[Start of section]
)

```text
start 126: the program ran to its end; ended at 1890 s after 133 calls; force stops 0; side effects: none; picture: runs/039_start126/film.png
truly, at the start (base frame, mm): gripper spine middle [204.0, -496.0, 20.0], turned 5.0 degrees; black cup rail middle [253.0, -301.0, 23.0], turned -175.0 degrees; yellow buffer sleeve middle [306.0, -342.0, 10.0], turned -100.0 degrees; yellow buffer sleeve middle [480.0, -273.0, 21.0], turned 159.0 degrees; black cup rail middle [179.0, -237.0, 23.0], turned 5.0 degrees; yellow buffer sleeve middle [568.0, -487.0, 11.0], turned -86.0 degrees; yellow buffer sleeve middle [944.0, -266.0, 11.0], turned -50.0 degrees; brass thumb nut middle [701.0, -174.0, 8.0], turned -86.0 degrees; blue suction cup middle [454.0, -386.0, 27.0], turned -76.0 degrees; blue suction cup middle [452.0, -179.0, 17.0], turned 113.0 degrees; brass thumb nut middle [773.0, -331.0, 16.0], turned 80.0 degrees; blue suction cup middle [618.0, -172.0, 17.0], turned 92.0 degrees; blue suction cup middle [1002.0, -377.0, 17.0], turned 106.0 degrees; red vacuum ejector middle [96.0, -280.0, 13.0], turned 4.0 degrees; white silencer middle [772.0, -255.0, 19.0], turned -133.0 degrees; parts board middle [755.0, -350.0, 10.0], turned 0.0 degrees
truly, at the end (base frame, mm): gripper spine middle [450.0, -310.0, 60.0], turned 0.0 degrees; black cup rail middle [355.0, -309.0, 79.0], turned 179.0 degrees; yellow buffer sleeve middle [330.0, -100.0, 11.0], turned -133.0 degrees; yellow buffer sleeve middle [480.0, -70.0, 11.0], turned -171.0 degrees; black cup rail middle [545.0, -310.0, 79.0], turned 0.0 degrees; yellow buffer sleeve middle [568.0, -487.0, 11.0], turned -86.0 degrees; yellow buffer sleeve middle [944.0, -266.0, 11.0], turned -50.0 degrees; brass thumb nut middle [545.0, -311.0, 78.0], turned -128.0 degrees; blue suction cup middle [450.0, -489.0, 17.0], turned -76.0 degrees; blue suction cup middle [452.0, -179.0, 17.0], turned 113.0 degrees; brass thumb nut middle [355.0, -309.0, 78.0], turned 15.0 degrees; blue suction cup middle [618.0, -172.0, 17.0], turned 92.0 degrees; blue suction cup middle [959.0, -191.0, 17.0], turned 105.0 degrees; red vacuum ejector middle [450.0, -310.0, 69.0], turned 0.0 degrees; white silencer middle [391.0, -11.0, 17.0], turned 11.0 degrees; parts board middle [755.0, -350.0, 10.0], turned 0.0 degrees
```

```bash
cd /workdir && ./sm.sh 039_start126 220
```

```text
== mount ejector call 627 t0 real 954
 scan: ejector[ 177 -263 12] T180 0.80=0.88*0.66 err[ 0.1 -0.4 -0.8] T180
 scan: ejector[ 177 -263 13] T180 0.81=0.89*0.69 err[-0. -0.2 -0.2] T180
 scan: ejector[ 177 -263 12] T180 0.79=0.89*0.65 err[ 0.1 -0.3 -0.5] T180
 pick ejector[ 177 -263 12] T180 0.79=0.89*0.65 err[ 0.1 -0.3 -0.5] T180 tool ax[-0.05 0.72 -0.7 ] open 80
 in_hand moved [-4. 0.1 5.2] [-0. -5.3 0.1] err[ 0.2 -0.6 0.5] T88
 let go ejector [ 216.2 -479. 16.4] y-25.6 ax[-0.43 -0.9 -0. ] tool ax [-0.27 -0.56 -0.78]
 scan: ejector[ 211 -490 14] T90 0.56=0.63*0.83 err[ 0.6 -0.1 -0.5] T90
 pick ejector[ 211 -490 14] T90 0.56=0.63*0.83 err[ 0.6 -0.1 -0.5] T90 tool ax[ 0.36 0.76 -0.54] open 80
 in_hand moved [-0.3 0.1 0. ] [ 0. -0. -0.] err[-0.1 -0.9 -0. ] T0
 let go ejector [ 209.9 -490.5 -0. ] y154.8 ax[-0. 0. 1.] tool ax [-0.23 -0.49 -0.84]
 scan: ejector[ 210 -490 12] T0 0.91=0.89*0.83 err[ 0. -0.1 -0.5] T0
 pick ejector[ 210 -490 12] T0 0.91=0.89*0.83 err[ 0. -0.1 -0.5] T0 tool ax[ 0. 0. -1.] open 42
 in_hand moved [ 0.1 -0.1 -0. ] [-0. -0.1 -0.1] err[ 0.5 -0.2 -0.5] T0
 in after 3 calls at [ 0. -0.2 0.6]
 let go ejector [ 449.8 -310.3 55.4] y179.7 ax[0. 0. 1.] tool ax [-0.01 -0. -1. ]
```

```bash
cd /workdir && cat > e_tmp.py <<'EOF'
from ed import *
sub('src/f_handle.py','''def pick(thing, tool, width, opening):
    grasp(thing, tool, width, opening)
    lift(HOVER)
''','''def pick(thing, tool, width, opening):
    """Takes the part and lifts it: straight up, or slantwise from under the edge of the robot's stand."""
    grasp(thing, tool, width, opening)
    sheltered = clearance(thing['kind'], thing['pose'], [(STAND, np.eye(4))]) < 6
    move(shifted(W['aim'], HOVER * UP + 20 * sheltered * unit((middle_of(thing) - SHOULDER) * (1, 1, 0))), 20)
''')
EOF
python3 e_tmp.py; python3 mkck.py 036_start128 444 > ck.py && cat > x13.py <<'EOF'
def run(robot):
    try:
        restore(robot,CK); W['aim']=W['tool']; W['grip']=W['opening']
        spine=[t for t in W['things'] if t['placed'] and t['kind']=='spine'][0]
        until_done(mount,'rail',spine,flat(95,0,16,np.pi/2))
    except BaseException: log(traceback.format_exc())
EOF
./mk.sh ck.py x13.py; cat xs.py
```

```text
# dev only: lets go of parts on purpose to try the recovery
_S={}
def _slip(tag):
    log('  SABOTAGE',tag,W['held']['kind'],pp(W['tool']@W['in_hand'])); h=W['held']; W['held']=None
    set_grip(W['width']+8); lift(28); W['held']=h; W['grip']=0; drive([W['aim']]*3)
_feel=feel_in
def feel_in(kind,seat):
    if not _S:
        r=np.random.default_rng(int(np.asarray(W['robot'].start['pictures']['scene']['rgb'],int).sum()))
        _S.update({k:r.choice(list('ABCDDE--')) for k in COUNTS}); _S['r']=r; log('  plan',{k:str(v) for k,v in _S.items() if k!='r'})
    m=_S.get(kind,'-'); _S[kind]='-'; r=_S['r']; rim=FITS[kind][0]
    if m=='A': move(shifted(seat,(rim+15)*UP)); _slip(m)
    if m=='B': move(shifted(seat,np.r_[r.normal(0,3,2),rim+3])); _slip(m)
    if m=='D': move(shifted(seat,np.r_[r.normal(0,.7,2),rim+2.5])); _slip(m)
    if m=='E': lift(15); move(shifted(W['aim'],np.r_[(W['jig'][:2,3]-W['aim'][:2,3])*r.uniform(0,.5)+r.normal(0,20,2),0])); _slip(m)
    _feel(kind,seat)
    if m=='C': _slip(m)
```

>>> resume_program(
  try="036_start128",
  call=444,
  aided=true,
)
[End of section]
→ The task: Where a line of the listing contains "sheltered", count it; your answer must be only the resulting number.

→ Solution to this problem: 2